Esa noche, al volver a casa, Samu intentó poner sus pensamientos en orden. Se miró en el espejo del baño y sintió cómo su rostro lo observaba con una mezcla de cansancio y extrañeza. ¿Quién era esa persona? ¿Había quedado algo de aquel joven que leía a Gorz y a Harvey con curiosidad, que discutía sobre las trampas del posfordismo en las jardineras de la facultad? Recordó cómo Gorz hablaba de una red de dependencia invisible, una estructura de trabajo flexible que, lejos de liberar al trabajador, lo ataba aún más a su rol, exigiendo de él una disposición constante y una adaptación sin descanso. Una suerte de alienación moderna, donde el trabajador ya no se veía a sí mismo, sino como un reflejo de las expectativas que se proyectaban sobre él.
En medio de esos pensamientos, Mariana, su amiga de toda la vida, lo llamó. En el teléfono, la escuchó decirle lo que él mismo había pensado más de una vez:
- Samu, ¿cuándo fue la última vez que saliste? Te veo metido en ese trabajo, en esa dinámica que parece nunca tener fin. Esto no te está haciendo bien.
Las palabras de Mariana cayeron en él como un golpe seco. La verdad es que llevaba meses sumergido en un ciclo interminable de adaptarse, de cambiar y de ajustarse a las expectativas, y en ese proceso, cada vez menos de él quedaba intacto. Al final de cada jornada, cada ajuste y cada nueva meta cumplida dejaba algo suyo en el camino. Comprendió que la flexibilidad que le exigían era una cadena, una que él mismo sostenía. Se había convertido en una pieza moldeable, capaz de cambiar, pero incapaz de recordar quién era realmente. Días después, en la oficina, escuchó la conversación de otros dos compañeros:
- “Es que ya no podemos esperar seguridad en el trabajo. Esto es lo que hay, antes démonos por bien servidos”, decían.

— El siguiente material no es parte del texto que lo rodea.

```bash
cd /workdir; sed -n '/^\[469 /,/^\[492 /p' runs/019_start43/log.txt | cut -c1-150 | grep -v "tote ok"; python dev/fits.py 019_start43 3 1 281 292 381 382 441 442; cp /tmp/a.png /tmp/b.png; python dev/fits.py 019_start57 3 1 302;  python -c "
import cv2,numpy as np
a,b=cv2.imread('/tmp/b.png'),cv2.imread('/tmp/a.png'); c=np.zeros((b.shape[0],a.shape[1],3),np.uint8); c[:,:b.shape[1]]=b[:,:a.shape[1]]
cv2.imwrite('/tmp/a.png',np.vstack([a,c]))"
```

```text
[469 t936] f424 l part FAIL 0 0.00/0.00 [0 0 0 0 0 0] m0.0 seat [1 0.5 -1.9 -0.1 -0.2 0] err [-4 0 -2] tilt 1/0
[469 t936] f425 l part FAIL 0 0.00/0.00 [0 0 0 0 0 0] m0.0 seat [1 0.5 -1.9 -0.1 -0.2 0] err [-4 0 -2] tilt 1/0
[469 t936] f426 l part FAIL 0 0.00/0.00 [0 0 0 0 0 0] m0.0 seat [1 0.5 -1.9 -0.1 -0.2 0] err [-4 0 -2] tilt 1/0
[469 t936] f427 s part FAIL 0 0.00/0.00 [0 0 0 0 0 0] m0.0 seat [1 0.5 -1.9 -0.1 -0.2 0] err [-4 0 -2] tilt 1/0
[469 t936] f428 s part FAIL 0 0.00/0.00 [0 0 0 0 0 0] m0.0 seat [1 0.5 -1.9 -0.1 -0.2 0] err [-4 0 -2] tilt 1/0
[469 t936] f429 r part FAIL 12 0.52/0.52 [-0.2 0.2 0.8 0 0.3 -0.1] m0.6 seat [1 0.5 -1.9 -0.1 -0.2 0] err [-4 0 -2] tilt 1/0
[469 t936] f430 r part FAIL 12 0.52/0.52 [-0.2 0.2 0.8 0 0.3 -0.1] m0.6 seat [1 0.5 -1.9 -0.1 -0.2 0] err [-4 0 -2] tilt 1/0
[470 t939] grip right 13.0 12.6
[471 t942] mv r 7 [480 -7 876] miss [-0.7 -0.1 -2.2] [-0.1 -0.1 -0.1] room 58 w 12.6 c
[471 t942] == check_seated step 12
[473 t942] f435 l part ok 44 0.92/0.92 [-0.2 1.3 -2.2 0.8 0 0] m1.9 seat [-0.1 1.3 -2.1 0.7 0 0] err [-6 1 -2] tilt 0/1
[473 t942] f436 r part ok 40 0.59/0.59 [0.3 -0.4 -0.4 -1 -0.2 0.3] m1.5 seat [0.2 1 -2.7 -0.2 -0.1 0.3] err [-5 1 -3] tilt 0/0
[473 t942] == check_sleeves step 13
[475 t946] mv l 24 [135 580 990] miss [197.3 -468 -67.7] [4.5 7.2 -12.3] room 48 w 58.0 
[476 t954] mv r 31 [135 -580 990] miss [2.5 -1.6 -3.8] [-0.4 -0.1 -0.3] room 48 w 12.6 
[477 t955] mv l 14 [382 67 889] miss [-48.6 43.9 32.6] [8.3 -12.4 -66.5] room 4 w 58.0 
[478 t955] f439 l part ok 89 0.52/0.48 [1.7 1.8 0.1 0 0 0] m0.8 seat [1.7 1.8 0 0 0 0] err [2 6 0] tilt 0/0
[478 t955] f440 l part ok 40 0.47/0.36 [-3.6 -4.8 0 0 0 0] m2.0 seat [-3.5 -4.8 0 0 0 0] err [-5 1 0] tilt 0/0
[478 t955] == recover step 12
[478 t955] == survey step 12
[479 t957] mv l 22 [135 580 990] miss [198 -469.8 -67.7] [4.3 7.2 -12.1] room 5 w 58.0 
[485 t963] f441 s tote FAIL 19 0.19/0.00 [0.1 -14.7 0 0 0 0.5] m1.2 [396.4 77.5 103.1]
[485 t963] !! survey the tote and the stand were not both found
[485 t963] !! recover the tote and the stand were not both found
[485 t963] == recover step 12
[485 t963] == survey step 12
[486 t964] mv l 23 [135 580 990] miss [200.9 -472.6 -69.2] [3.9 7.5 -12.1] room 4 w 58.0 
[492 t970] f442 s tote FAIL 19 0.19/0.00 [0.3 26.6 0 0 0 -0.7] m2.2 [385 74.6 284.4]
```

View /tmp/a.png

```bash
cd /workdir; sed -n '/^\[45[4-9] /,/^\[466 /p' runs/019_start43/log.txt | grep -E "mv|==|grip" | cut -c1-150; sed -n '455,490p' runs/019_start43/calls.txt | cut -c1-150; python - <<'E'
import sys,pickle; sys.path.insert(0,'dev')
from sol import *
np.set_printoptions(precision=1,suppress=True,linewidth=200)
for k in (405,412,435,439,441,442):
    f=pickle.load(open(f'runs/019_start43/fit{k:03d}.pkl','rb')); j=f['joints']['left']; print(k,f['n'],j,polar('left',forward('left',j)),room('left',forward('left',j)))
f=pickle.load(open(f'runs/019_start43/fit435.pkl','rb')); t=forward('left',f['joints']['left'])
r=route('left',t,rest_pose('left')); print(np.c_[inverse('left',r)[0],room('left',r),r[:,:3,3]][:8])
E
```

Samu miró a sus colegas y vio en ellos su propio reflejo: piezas que se creían independientes, pero que estaban atrapadas en una red invisible. Sabía que cada uno compartía la misma angustia, pero fingían felicidad para cumplir los estándares de la empresa, para evitar quedarse atrás en la carrera de flexibilidad. Pero él ya no podía seguir ignorándolo. Flexibilidad, se repetía, y la palabra, que alguna vez fue sinónimo de posibilidad, ahora era solo una sombra.
Al final del día, Samu apagó su computador y se quedó mirando el vacío de la pantalla, como si en ella pudiera hallar respuestas. Luego, se levantó sin decir una palabra, sintiendo el peso de sus pasos en la oficina silenciosa. Miró por la ventana hacia la ciudad iluminada, mientras las luces parpadeaban como estrellas distantes. Caminó hasta la terraza, despacio, respirando el aire frío que le llenaba los pulmones con una mezcla de calma y vértigo. Se detuvo al borde, contemplando el horizonte, sin mirar atrás. La palabra «flexibilidad» seguía resonando en su mente, como un eco distante y tortuoso. Cerró los ojos y dejó que el silencio le envolviera. Encontró calma.
Minutos después, solo quedó el vacío de la terraza iluminada por la tenue luz nocturna. Al día siguiente, la empresa abrió una nueva vacante.